Se as ideias intuitivas são aquelas que o espírito hauriu em existências anteriores e das quais conserva a lembrança e se o instinto é uma força de ordem biológica em que se age sem raciocinar, qual vocábulo desejou Kardec empregar?

Entretanto, não interessa apenas saber qual o vocábulo quis empregar o Codificador: se intuitivo ou instintivo. Notemos que as traduções mencionadas acima fazem também distinção nos termos trazem em si, carregam em si e trazem consigo e a tradução ipsis litteris, se vestirem.

Sobre estes últimos não nos deteremos por considerar que conseguimos transmitir a ideia do exame minucioso do texto quando destacamos os adjetivos intuitivo e instintivo. Trata-se do mesmo princípio e do mesmo método. Diremos apenas que trazer em si, carregar em si e trazer consigo ou ainda, se vestir pode ensejar múltiplas interpretações. Ao exegeta, atento e cuidadoso, nenhum detalhe deve passar despercebido e não merecer a devida e necessária análise: toda palavra, expressão, o sujeito da ação, os tempos verbal e cronológico, o lugar (espaço geograficamente considerado), etc., devem ser objetos de atenção e cuidadoso exame.

O nosso objetivo com este breve comentário não é o de concluir por uma ou por outra palavra, ou uma ou outra expressão, embora já tenhamos formado a nossa opinião particular. O nosso objetivo, com toda vênia, é o de aguçar, no leitor amigo, o desejo de aprofundar, no maior nível de detalhe possível, o exame da matéria a que se proponha estudar, em especial, da Doutrina Espírita e do Evangelho de Jesus.

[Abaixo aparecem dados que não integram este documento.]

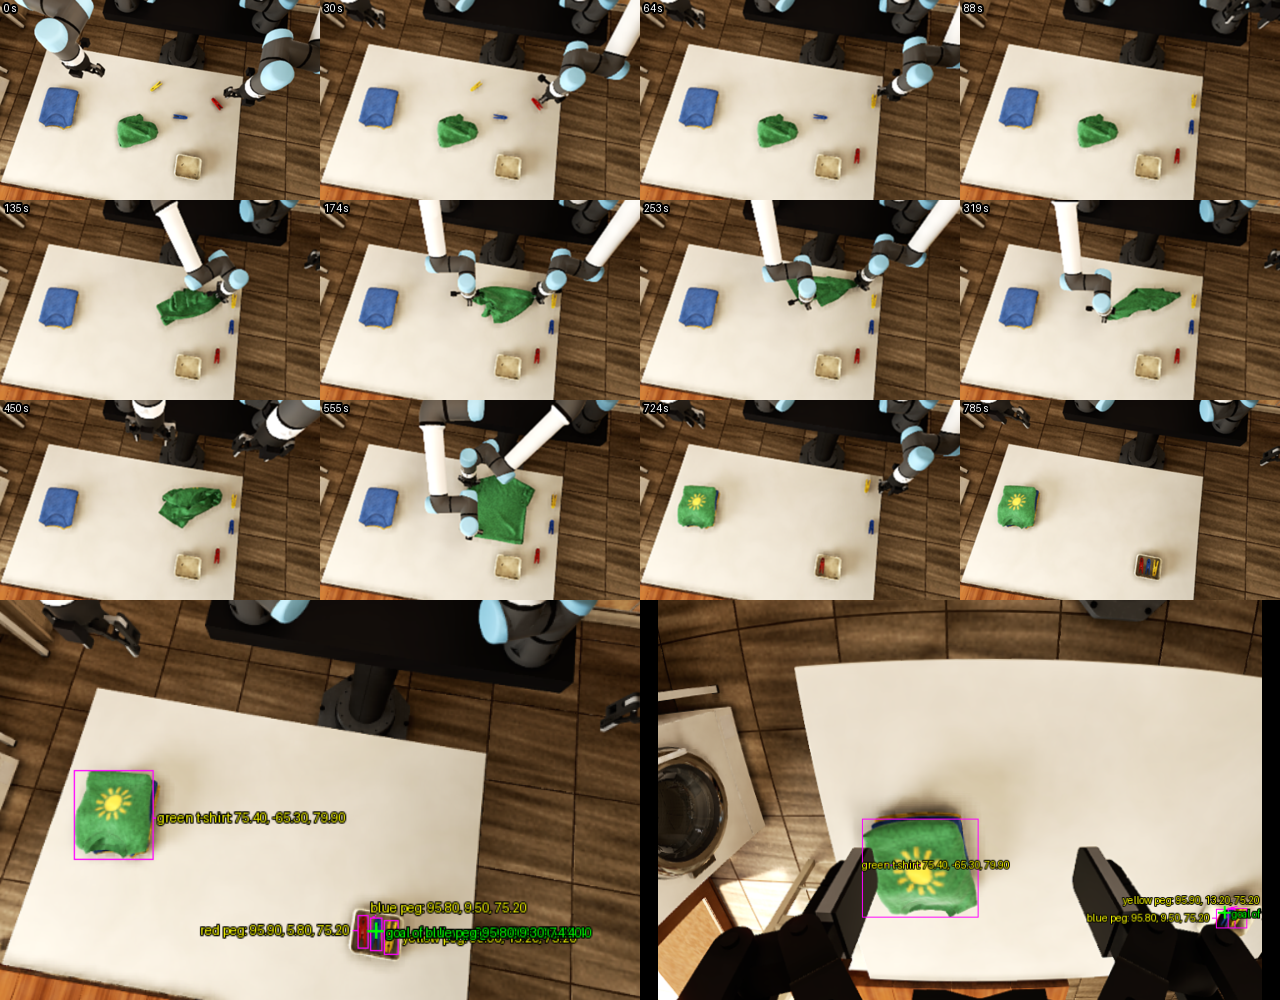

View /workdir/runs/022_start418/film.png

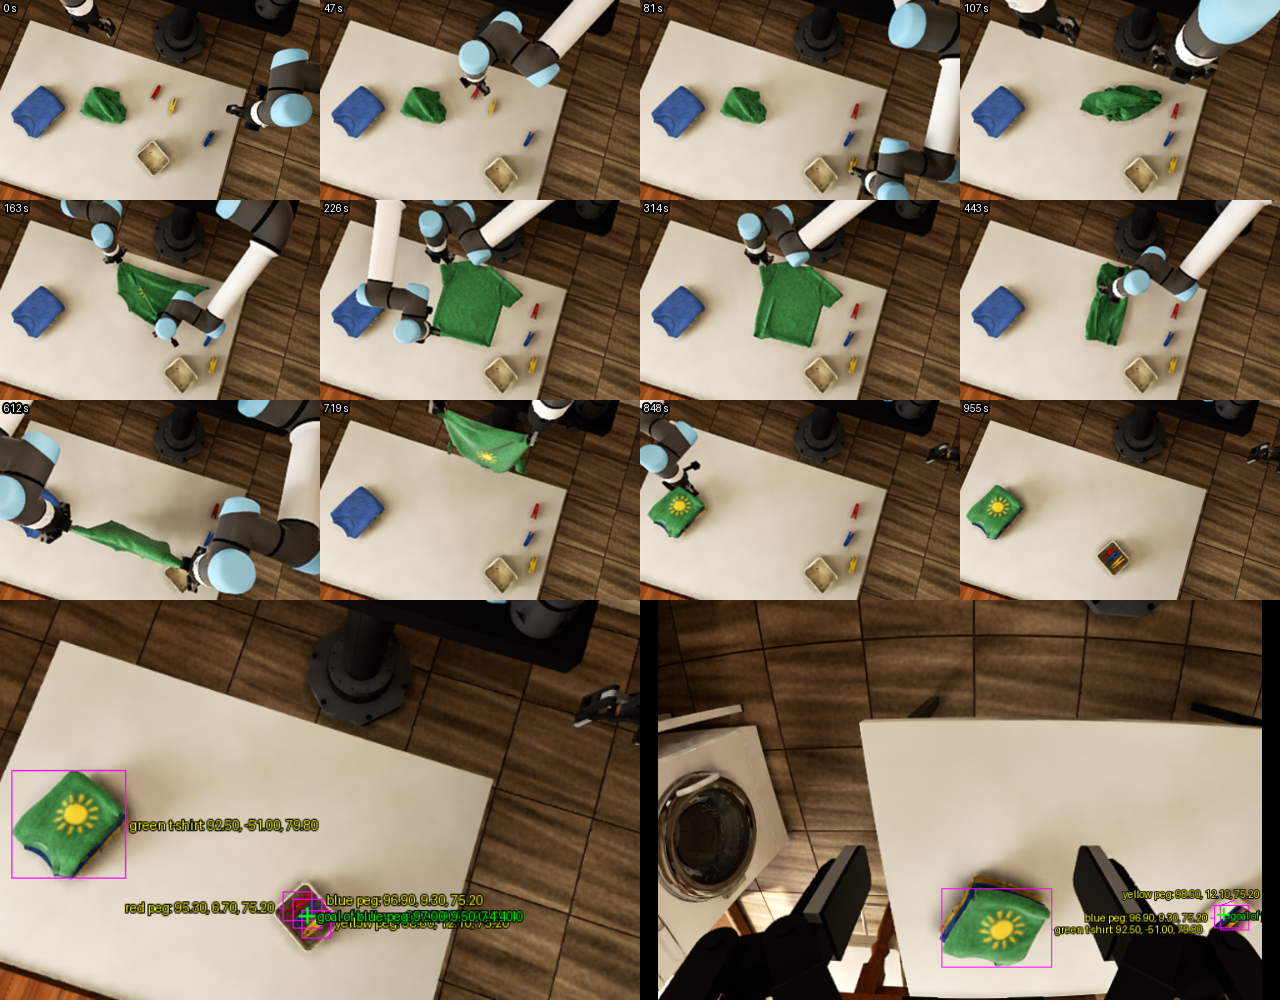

Ao exegeta espírita-cristão está reservado, portanto, o papel de buscar extrair o “espírito da letra”, de sair da superficialidade, de mergulhar nas entrelinhas, de ir cada vez mais fundo e de contribuir, assim, para a verdadeira compreensão e para a plena vivência dos ensinamentos transmitidos por Jesus e seus prepostos diretos, os Espíritos Superiores. Em suma: fazer luz sobre a luz!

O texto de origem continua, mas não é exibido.